Open access tools for academic papers

Unpaywall browser extension

Unpaywall finds free, legal copies of 50M+ open-access academic records.

# Unpaywall API (free, requires email for identification)
import requests

def find_open_access(doi: str, email: str) -> dict:
    """Find open access version of a paper using Unpaywall API.

    Args:
        doi: Digital Object Identifier (e.g., "10.1038/nature12373")
        email: Your email for API identification

    Returns:
        Dict with best open access URL if available
    """
    url = f"https://api.unpaywall.org/v2/{doi}?email={email}"

    response = requests.get(url, timeout=30)

    if response.status_code != 200:
        return {'error': f'Status {response.status_code}'}

    data = response.json()

    if data.get('is_oa'):
        best_location = data.get('best_oa_location', {})
        return {
            'is_open_access': True,
            'oa_url': best_location.get('url_for_pdf') or best_location.get('url'),
            'oa_status': data.get('oa_status'),  # gold, green, bronze, hybrid
            'host_type': best_location.get('host_type'),  # publisher, repository
            'version': best_location.get('version')  # publishedVersion, acceptedVersion
        }

    return {
        'is_open_access': False,
        'title': data.get('title'),
        'journal': data.get('journal_name')
    }

# Usage
result = find_open_access("10.1038/nature12373", "researcher@example.com")
if result.get('is_open_access'):
    print(f"Free PDF at: {result['oa_url']}")

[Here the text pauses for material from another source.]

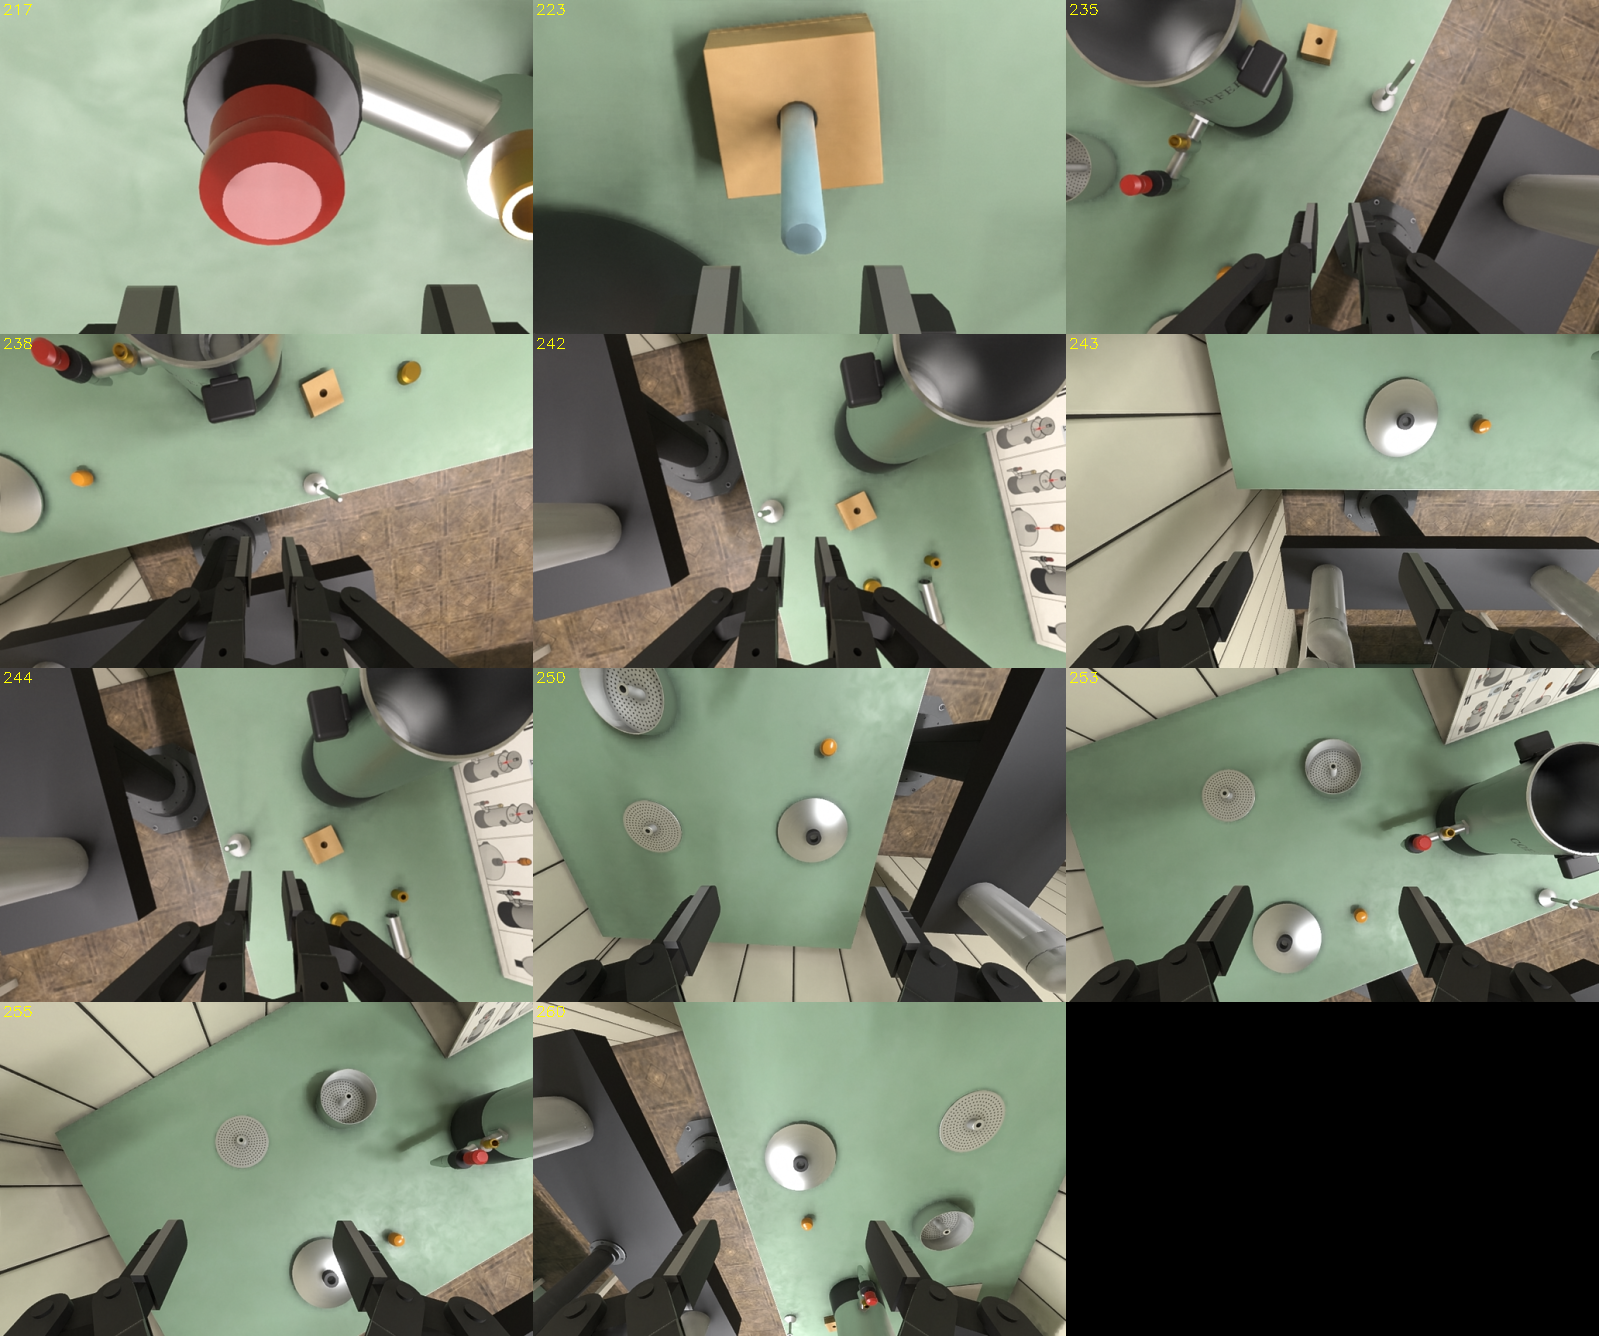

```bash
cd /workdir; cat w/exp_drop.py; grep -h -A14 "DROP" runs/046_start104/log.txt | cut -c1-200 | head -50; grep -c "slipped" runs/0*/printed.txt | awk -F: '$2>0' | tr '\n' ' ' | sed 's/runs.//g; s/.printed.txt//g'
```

CORE API (290M+ open-access works)

# CORE API - requires free API key from https://core.ac.uk/

import requests

class CORESearch:
    def __init__(self, api_key: str):
        self.api_key = api_key
        self.base_url = "https://api.core.ac.uk/v3"

    def search(self, query: str, limit: int = 10) -> list:
        """Search CORE database for open access papers."""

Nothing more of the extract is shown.